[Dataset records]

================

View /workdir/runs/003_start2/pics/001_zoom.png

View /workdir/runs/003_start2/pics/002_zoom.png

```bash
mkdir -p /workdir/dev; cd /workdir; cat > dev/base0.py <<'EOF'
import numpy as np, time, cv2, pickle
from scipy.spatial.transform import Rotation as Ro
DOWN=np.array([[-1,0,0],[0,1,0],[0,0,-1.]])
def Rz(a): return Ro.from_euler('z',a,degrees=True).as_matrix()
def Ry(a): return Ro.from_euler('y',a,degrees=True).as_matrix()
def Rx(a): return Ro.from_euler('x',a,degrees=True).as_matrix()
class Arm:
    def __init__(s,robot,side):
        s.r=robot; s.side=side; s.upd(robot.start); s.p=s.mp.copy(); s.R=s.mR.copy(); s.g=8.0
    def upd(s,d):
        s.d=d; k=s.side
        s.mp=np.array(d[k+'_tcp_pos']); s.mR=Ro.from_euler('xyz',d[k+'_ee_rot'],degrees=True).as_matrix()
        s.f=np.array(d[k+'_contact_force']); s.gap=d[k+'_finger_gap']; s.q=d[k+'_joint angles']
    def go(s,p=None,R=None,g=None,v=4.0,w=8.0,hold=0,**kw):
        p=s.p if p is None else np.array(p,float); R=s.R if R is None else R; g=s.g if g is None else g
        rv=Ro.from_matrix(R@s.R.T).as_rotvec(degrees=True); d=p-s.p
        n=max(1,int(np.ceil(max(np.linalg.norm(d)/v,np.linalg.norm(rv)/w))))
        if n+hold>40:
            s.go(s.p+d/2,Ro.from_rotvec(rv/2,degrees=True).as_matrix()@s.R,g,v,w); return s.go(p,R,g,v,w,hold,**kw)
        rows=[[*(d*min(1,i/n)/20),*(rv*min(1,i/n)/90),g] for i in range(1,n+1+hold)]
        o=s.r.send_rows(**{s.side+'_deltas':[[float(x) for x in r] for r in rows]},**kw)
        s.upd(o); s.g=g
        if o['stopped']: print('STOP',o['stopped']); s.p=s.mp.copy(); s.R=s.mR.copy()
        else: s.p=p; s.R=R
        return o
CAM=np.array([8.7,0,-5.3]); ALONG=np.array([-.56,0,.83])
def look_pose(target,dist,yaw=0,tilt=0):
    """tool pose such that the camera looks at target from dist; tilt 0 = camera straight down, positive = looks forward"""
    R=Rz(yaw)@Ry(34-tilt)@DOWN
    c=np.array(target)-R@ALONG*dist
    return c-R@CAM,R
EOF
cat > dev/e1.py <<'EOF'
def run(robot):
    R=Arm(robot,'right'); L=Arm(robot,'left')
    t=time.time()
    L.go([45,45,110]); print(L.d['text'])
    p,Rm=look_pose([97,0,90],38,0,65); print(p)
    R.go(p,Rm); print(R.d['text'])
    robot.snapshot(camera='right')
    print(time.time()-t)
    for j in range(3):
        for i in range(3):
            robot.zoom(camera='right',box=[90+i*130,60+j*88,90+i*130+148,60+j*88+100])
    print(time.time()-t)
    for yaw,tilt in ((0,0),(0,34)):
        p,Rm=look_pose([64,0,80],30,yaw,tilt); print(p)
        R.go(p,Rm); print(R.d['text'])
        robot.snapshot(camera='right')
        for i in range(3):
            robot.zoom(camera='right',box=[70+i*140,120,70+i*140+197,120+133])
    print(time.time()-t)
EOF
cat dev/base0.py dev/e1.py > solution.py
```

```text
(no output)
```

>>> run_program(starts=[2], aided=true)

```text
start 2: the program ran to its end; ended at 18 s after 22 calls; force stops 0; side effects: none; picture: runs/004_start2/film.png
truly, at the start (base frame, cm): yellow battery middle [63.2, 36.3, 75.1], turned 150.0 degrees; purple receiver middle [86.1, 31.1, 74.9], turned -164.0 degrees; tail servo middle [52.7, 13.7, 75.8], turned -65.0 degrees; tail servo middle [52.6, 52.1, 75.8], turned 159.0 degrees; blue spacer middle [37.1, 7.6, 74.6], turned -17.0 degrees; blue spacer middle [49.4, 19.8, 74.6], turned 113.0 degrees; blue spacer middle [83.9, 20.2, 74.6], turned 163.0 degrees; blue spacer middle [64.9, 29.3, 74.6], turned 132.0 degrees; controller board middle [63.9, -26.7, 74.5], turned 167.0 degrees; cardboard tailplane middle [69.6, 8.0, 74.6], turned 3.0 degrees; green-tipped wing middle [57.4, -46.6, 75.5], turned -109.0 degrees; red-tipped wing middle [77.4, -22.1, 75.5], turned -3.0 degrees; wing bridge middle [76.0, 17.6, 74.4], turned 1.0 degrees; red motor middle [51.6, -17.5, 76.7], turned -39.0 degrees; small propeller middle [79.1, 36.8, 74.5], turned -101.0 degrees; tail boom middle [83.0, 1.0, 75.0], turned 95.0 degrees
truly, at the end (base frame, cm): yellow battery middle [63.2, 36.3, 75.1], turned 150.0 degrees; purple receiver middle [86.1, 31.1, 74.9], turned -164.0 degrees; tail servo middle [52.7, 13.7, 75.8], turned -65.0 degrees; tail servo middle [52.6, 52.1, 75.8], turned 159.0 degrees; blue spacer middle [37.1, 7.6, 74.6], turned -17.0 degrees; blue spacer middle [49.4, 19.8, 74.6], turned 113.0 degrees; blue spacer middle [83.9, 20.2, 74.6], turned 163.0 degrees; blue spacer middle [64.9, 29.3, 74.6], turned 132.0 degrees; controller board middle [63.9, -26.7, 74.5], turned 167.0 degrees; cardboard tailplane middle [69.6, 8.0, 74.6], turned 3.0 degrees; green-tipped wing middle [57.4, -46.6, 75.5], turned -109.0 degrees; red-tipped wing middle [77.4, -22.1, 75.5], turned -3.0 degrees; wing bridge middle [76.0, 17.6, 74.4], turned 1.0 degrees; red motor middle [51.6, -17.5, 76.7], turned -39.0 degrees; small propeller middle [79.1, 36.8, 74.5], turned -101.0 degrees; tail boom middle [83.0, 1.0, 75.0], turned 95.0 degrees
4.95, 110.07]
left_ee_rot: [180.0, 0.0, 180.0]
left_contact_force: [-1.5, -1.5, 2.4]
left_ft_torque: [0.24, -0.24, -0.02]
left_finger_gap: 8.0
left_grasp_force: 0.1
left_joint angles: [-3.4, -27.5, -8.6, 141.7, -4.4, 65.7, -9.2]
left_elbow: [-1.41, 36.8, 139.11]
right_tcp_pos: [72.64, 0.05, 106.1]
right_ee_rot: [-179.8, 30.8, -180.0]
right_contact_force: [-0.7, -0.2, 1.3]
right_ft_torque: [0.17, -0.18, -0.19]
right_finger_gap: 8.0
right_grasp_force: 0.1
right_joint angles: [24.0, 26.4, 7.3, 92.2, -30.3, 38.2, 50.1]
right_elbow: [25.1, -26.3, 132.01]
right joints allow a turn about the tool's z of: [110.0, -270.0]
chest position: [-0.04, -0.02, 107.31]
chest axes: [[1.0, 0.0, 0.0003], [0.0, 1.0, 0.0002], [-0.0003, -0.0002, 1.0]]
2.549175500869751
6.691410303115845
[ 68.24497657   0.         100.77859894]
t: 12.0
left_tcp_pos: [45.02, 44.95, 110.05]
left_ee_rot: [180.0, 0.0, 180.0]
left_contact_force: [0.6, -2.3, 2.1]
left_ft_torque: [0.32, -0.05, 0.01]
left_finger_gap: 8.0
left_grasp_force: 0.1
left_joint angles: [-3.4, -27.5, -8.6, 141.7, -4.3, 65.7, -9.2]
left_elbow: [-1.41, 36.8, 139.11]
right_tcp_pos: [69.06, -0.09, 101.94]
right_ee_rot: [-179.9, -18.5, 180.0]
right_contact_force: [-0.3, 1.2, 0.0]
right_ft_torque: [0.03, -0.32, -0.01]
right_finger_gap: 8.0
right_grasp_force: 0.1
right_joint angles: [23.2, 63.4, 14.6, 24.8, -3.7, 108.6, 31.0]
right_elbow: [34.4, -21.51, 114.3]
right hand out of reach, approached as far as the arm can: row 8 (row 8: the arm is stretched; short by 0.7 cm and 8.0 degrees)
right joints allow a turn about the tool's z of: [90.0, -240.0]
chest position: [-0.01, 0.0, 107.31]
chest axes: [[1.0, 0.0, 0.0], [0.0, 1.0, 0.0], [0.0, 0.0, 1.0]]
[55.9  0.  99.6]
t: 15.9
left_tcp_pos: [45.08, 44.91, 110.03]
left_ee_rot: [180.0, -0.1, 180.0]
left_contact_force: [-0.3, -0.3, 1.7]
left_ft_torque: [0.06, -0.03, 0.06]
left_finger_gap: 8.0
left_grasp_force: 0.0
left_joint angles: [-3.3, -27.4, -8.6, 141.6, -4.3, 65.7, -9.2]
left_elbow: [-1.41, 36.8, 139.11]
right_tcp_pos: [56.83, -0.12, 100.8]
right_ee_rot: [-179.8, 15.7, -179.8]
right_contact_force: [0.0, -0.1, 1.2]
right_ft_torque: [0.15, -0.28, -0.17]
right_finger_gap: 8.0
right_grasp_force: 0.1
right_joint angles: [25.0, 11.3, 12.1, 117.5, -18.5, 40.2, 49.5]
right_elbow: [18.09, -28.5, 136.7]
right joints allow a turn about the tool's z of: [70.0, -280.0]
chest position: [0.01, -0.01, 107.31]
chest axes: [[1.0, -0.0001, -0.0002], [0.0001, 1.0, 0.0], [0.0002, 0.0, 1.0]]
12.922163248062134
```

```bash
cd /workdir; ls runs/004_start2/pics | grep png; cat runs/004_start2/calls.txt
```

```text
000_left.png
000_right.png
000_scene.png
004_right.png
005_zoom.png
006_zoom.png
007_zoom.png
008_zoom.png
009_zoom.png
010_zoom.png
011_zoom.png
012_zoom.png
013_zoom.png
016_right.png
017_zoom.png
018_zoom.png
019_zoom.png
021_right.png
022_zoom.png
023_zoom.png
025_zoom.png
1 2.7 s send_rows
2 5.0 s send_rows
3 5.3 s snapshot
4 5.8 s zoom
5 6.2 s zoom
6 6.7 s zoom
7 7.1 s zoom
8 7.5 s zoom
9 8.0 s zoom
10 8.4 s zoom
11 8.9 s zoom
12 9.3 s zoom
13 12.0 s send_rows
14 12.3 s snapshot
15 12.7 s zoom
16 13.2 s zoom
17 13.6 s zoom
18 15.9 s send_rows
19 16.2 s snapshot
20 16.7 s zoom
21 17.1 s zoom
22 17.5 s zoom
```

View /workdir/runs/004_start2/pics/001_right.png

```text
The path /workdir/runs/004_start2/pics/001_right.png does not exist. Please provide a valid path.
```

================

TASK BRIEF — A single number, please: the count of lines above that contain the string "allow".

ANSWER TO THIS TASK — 3